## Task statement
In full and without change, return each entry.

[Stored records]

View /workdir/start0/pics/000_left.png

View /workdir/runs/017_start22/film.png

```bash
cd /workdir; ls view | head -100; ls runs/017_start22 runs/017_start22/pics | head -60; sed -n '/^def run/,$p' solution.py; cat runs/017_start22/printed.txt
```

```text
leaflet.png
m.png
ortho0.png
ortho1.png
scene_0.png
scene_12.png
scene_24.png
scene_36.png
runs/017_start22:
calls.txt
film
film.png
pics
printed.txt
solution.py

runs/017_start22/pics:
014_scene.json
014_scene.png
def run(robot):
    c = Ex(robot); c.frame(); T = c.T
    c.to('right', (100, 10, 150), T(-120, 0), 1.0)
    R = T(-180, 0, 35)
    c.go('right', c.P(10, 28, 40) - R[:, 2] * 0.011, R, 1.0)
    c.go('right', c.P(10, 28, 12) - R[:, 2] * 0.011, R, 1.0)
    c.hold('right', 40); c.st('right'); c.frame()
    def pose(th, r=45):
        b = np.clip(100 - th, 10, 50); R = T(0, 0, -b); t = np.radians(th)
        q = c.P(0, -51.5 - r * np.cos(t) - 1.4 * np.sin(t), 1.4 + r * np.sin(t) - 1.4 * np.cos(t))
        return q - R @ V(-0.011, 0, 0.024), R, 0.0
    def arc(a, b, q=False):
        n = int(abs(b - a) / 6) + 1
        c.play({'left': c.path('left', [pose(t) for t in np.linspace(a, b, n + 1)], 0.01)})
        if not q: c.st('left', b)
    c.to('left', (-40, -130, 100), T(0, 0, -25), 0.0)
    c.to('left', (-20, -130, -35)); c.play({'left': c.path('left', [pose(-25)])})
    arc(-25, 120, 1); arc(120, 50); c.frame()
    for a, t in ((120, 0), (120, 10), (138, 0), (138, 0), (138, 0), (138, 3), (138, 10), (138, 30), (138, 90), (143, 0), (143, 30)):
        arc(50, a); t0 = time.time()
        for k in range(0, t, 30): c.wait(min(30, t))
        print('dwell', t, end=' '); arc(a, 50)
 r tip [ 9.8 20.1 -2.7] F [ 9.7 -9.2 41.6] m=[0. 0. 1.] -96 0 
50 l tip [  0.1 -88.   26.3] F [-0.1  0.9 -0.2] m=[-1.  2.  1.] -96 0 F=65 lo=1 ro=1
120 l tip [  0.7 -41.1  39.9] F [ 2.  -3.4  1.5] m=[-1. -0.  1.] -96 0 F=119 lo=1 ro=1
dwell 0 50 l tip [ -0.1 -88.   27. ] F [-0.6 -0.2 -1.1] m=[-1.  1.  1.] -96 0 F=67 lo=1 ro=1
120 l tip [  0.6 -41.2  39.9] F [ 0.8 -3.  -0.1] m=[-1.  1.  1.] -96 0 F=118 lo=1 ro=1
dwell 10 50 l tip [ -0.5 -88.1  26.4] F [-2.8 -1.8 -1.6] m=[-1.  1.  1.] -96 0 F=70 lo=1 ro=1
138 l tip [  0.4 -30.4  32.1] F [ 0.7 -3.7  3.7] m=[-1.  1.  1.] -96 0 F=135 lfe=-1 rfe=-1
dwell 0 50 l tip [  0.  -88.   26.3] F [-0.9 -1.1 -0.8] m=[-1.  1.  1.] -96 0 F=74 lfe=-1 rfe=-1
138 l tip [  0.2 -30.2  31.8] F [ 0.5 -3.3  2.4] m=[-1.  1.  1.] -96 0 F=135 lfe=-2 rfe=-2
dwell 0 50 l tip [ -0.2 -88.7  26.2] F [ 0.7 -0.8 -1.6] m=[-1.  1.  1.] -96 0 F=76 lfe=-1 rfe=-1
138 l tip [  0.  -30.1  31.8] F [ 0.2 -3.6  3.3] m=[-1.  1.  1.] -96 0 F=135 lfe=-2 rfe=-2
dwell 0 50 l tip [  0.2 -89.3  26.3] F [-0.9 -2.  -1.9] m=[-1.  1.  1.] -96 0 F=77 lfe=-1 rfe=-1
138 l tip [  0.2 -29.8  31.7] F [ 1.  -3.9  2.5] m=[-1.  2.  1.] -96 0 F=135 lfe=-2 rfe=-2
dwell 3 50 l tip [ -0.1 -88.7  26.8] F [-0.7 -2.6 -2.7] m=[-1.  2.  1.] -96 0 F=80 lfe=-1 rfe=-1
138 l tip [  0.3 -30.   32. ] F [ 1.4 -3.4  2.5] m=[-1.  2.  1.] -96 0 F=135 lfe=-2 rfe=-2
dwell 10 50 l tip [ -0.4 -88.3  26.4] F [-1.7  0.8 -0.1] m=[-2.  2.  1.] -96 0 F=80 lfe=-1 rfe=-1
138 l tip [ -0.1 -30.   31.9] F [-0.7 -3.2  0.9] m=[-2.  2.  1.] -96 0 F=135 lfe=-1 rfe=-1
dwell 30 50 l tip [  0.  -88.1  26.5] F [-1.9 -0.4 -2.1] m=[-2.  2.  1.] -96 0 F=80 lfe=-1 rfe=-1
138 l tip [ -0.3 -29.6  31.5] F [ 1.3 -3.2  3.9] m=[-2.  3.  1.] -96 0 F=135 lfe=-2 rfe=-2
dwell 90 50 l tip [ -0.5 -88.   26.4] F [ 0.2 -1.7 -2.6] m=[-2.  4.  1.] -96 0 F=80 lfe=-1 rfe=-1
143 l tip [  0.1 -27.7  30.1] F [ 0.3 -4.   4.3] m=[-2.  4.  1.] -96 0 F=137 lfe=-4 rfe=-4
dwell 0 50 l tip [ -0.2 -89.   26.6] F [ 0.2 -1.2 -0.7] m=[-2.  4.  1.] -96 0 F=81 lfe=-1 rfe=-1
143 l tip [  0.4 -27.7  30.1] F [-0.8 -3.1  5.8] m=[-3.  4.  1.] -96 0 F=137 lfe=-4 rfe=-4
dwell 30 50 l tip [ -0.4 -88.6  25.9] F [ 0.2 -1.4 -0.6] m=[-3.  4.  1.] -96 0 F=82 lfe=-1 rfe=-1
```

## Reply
View /workdir/start0/pics/000_left.png

View /workdir/runs/017_start22/film.png

```bash
cd /workdir; ls view | head -100; ls runs/017_start22 runs/017_start22/pics | head -60; sed -n '/^def run/,$p' solution.py; cat runs/017_start22/printed.txt
```

```text
leaflet.png
m.png
ortho0.png
ortho1.png
scene_0.png
scene_12.png
scene_24.png
scene_36.png
runs/017_start22:
calls.txt
film
film.png
pics
printed.txt
solution.py

runs/017_start22/pics:
014_scene.json
014_scene.png
def run(robot):
    c = Ex(robot); c.frame(); T = c.T
    c.to('right', (100, 10, 150), T(-120, 0), 1.0)
    R = T(-180, 0, 35)
    c.go('right', c.P(10, 28, 40) - R[:, 2] * 0.011, R, 1.0)
    c.go('right', c.P(10, 28, 12) - R[:, 2] * 0.011, R, 1.0)
    c.hold('right', 40); c.st('right'); c.frame()
    def pose(th, r=45):
        b = np.clip(100 - th, 10, 50); R = T(0, 0, -b); t = np.radians(th)
        q = c.P(0, -51.5 - r * np.cos(t) - 1.4 * np.sin(t), 1.4 + r * np.sin(t) - 1.4 * np.cos(t))
        return q - R @ V(-0.011, 0, 0.024), R, 0.0
    def arc(a, b, q=False):
        n = int(abs(b - a) / 6) + 1
        c.play({'left': c.path('left', [pose(t) for t in np.linspace(a, b, n + 1)], 0.01)})
        if not q: c.st('left', b)
    c.to('left', (-40, -130, 100), T(0, 0, -25), 0.0)
    c.to('left', (-20, -130, -35)); c.play({'left': c.path('left', [pose(-25)])})
    arc(-25, 120, 1); arc(120, 50); c.frame()
    for a, t in ((120, 0), (120, 10), (138, 0), (138, 0), (138, 0), (138, 3), (138, 10), (138, 30), (138, 90), (143, 0), (143, 30)):
        arc(50, a); t0 = time.time()
        for k in range(0, t, 30): c.wait(min(30, t))
        print('dwell', t, end=' '); arc(a, 50)
 r tip [ 9.8 20.1 -2.7] F [ 9.7 -9.2 41.6] m=[0. 0. 1.] -96 0 
50 l tip [  0.1 -88.   26.3] F [-0.1  0.9 -0.2] m=[-1.  2.  1.] -96 0 F=65 lo=1 ro=1
120 l tip [  0.7 -41.1  39.9] F [ 2.  -3.4  1.5] m=[-1. -0.  1.] -96 0 F=119 lo=1 ro=1
dwell 0 50 l tip [ -0.1 -88.   27. ] F [-0.6 -0.2 -1.1] m=[-1.  1.  1.] -96 0 F=67 lo=1 ro=1
120 l tip [  0.6 -41.2  39.9] F [ 0.8 -3.  -0.1] m=[-1.  1.  1.] -96 0 F=118 lo=1 ro=1
dwell 10 50 l tip [ -0.5 -88.1  26.4] F [-2.8 -1.8 -1.6] m=[-1.  1.  1.] -96 0 F=70 lo=1 ro=1
138 l tip [  0.4 -30.4  32.1] F [ 0.7 -3.7  3.7] m=[-1.  1.  1.] -96 0 F=135 lfe=-1 rfe=-1
dwell 0 50 l tip [  0.  -88.   26.3] F [-0.9 -1.1 -0.8] m=[-1.  1.  1.] -96 0 F=74 lfe=-1 rfe=-1
138 l tip [  0.2 -30.2  31.8] F [ 0.5 -3.3  2.4] m=[-1.  1.  1.] -96 0 F=135 lfe=-2 rfe=-2
dwell 0 50 l tip [ -0.2 -88.7  26.2] F [ 0.7 -0.8 -1.6] m=[-1.  1.  1.] -96 0 F=76 lfe=-1 rfe=-1
138 l tip [  0.  -30.1  31.8] F [ 0.2 -3.6  3.3] m=[-1.  1.  1.] -96 0 F=135 lfe=-2 rfe=-2
dwell 0 50 l tip [  0.2 -89.3  26.3] F [-0.9 -2.  -1.9] m=[-1.  1.  1.] -96 0 F=77 lfe=-1 rfe=-1
138 l tip [  0.2 -29.8  31.7] F [ 1.  -3.9  2.5] m=[-1.  2.  1.] -96 0 F=135 lfe=-2 rfe=-2
dwell 3 50 l tip [ -0.1 -88.7  26.8] F [-0.7 -2.6 -2.7] m=[-1.  2.  1.] -96 0 F=80 lfe=-1 rfe=-1
138 l tip [  0.3 -30.   32. ] F [ 1.4 -3.4  2.5] m=[-1.  2.  1.] -96 0 F=135 lfe=-2 rfe=-2
dwell 10 50 l tip [ -0.4 -88.3  26.4] F [-1.7  0.8 -0.1] m=[-2.  2.  1.] -96 0 F=80 lfe=-1 rfe=-1
138 l tip [ -0.1 -30.   31.9] F [-0.7 -3.2  0.9] m=[-2.  2.  1.] -96 0 F=135 lfe=-1 rfe=-1
dwell 30 50 l tip [  0.  -88.1  26.5] F [-1.9 -0.4 -2.1] m=[-2.  2.  1.] -96 0 F=80 lfe=-1 rfe=-1
138 l tip [ -0.3 -29.6  31.5] F [ 1.3 -3.2  3.9] m=[-2.  3.  1.] -96 0 F=135 lfe=-2 rfe=-2
dwell 90 50 l tip [ -0.5 -88.   26.4] F [ 0.2 -1.7 -2.6] m=[-2.  4.  1.] -96 0 F=80 lfe=-1 rfe=-1
143 l tip [  0.1 -27.7  30.1] F [ 0.3 -4.   4.3] m=[-2.  4.  1.] -96 0 F=137 lfe=-4 rfe=-4
dwell 0 50 l tip [ -0.2 -89.   26.6] F [ 0.2 -1.2 -0.7] m=[-2.  4.  1.] -96 0 F=81 lfe=-1 rfe=-1
143 l tip [  0.4 -27.7  30.1] F [-0.8 -3.1  5.8] m=[-3.  4.  1.] -96 0 F=137 lfe=-4 rfe=-4
dwell 30 50 l tip [ -0.4 -88.6  25.9] F [ 0.2 -1.4 -0.6] m=[-3.  4.  1.] -96 0 F=82 lfe=-1 rfe=-1
```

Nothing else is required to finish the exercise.